Собрание началось хорошо и закончилось прекрасно для короля Англии. Его врагу не удалось отстоять сына. И, хотя Годвину вернули все отнятое, и он вновь стал помощником (и другом!) короля, Витан почему-то постановил уважить просьбу короля и обязать Годвина выдать двух заложников (сына и внука!) и отправить их к дюку Нормандии!!!

Это была самая великолепная из всех побед Эдуарда Исповедника. Совсем недавно могучий и авторитетнейший граф Сивард говорил на военном совете о том, что даны и саксы стали одним народом, а теперь совет Витана принял решение, совершенно недопустимое с точки зрения логики самого же Сиварда!

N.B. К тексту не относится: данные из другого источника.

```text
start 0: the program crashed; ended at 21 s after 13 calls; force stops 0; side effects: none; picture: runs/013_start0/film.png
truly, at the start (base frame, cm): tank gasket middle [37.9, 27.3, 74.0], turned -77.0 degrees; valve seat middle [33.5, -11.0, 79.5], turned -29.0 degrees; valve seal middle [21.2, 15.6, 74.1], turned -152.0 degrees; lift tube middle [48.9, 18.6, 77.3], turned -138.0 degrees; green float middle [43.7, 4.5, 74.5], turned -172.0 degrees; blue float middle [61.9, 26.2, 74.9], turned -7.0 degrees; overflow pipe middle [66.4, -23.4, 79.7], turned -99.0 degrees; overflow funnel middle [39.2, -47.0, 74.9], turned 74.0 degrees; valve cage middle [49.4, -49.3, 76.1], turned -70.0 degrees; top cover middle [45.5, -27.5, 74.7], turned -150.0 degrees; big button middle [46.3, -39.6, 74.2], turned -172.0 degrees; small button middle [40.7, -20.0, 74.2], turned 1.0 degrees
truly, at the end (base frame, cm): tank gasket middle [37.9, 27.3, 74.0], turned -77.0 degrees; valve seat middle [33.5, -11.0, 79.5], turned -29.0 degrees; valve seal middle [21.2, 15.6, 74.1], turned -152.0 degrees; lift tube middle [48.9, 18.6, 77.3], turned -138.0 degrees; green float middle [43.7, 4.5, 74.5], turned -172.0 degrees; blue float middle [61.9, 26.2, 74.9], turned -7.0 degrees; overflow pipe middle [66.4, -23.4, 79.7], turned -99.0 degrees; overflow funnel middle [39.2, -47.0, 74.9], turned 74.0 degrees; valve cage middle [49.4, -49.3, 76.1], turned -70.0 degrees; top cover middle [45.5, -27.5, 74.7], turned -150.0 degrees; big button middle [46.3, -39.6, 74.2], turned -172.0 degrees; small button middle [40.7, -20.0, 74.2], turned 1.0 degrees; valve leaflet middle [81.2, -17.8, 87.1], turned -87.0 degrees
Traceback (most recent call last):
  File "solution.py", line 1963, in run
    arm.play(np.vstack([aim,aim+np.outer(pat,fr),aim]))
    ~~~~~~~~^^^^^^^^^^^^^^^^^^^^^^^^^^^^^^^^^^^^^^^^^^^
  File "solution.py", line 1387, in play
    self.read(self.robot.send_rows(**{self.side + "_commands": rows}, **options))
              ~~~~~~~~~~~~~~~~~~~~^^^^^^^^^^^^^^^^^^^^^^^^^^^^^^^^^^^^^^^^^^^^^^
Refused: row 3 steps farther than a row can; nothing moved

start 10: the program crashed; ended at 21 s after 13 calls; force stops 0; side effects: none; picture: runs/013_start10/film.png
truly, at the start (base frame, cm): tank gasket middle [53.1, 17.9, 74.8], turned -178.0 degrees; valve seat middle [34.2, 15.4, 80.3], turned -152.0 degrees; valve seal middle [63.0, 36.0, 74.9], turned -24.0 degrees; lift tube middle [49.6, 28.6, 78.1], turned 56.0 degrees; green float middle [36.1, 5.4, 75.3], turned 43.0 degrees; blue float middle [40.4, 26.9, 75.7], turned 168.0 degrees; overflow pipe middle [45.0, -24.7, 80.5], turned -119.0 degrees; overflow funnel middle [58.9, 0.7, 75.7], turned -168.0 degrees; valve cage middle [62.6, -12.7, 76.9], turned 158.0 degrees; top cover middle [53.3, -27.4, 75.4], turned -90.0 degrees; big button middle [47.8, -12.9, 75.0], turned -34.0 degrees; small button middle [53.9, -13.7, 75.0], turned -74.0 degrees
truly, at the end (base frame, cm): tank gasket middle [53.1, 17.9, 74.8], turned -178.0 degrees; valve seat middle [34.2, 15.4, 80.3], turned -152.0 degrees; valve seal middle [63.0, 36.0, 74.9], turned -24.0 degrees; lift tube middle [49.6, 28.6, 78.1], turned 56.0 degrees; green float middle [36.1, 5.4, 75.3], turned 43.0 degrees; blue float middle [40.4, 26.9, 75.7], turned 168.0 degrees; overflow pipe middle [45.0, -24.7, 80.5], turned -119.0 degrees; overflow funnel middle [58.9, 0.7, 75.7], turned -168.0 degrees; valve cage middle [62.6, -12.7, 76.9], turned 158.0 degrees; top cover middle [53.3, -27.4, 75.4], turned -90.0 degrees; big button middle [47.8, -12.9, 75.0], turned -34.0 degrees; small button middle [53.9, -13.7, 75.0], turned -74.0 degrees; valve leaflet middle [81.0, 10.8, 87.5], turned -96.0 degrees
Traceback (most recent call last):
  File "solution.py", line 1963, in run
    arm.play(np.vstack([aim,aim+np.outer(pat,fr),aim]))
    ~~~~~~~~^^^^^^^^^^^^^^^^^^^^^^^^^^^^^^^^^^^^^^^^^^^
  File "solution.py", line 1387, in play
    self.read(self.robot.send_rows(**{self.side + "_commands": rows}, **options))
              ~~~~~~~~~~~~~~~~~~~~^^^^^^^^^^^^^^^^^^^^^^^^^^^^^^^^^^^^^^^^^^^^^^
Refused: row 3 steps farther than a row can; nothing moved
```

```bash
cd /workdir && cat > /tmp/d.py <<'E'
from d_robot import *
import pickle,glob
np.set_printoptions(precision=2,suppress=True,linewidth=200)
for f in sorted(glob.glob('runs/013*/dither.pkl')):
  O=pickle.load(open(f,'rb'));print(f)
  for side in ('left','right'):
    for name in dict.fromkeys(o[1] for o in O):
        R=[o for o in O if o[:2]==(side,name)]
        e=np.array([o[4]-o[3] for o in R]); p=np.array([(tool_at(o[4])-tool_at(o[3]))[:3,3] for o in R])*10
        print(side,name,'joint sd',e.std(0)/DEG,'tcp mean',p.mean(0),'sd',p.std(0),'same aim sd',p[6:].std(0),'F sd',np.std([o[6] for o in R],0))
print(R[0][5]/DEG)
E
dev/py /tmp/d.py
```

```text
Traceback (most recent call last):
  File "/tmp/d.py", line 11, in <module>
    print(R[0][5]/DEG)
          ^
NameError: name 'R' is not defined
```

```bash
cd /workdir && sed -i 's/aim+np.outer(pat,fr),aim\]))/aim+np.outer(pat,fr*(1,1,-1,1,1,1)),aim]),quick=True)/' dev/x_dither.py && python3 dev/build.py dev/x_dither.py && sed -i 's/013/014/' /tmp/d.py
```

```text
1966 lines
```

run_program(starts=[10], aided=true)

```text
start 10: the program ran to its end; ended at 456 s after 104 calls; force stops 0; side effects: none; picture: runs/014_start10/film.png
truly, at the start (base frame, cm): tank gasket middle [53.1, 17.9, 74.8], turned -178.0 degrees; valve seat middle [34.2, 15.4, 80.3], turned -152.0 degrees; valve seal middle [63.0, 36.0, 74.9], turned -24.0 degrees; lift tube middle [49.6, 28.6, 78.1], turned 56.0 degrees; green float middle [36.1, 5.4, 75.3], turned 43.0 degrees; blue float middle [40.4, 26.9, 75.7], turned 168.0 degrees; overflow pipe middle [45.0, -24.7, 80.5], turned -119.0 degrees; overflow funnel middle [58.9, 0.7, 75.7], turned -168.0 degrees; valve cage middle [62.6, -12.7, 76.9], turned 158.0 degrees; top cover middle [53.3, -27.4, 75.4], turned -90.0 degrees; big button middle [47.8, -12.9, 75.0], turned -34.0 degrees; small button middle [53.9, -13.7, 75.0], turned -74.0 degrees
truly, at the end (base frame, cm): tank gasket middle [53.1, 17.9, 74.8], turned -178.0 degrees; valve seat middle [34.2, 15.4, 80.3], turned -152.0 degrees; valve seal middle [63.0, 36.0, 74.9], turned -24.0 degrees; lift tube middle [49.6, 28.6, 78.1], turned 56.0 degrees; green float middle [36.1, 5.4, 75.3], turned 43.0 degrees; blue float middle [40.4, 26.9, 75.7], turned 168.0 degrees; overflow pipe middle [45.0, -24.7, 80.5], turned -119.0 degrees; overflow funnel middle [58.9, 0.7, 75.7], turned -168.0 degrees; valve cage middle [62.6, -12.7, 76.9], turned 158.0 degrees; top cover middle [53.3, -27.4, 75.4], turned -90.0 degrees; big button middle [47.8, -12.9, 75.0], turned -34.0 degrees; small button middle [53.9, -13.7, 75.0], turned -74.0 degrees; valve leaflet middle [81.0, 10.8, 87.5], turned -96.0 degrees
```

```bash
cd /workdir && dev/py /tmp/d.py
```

Причем тут Вильгельм Нормандский? Какое он имеет отношение к внутренним делам английского королевства?! Его подданные – еще собрание Витана не закончилось! – бежали без оглядки к портовым городам, садились на корабли и отправлялись на материк. Здесь, на Альбионе, в их помощи никто не нуждался… Некоторые хронисты, описывая этот замечательный «бег» нормандцев, увлекаются в порыве патриотических чувств и пытаются уверить читателей, что в те дни остров покинули почти все нормандцы. За редким исключением. Но это не так!! Эдуард Исповедник выиграл схватку. Нормандцы в Англии остались. Многие сохранили посты и преимущества. Хотя значительное их число действительно бежало на материк.

Оказавшись в безнадежном положении в тот момент, когда почти вся лондонская рать перешла на сторону Годвина, Эдуард теперь мог праздновать победу, отправив родных Годвина к дюку Нормандии.

Годвин, однако, не считал себя побежденным. И это его в конечном итоге погубило. Даже после собрания Витана он не понял, что бой ведет король. Не поняли этого и многие знатные люди, а те, кто понял, промолчали, не желая портить отношения с Эдуардом. Но почему?! Почему никому на собрании Витана не показалось странным решение отдать заложников Вильгельму.

Может быть, потому что решение не было странным? Обычай брать и давать заложников существовал в тот суровый век чуть ли не во всех уголках земного шара. Ничего странного в решении Витана нет. Есть только одна версия, объясняющая этот факт: Эдуард Исповедник правил страной Англией лишь по своему усмотрению, и никто об этом не догадывался.

Впрочем, дела в семействе Годвина пошли в гору. Эдуард, казалось, забыл о мятеже тестя, внешне был приветлив и добр к нему. Но только внешне! Он был хороший игрок, умел ждать. Он знал наверняка, что дождется того единственного момента, который поставит точку на затянувшемся поединке между ним и Годвином.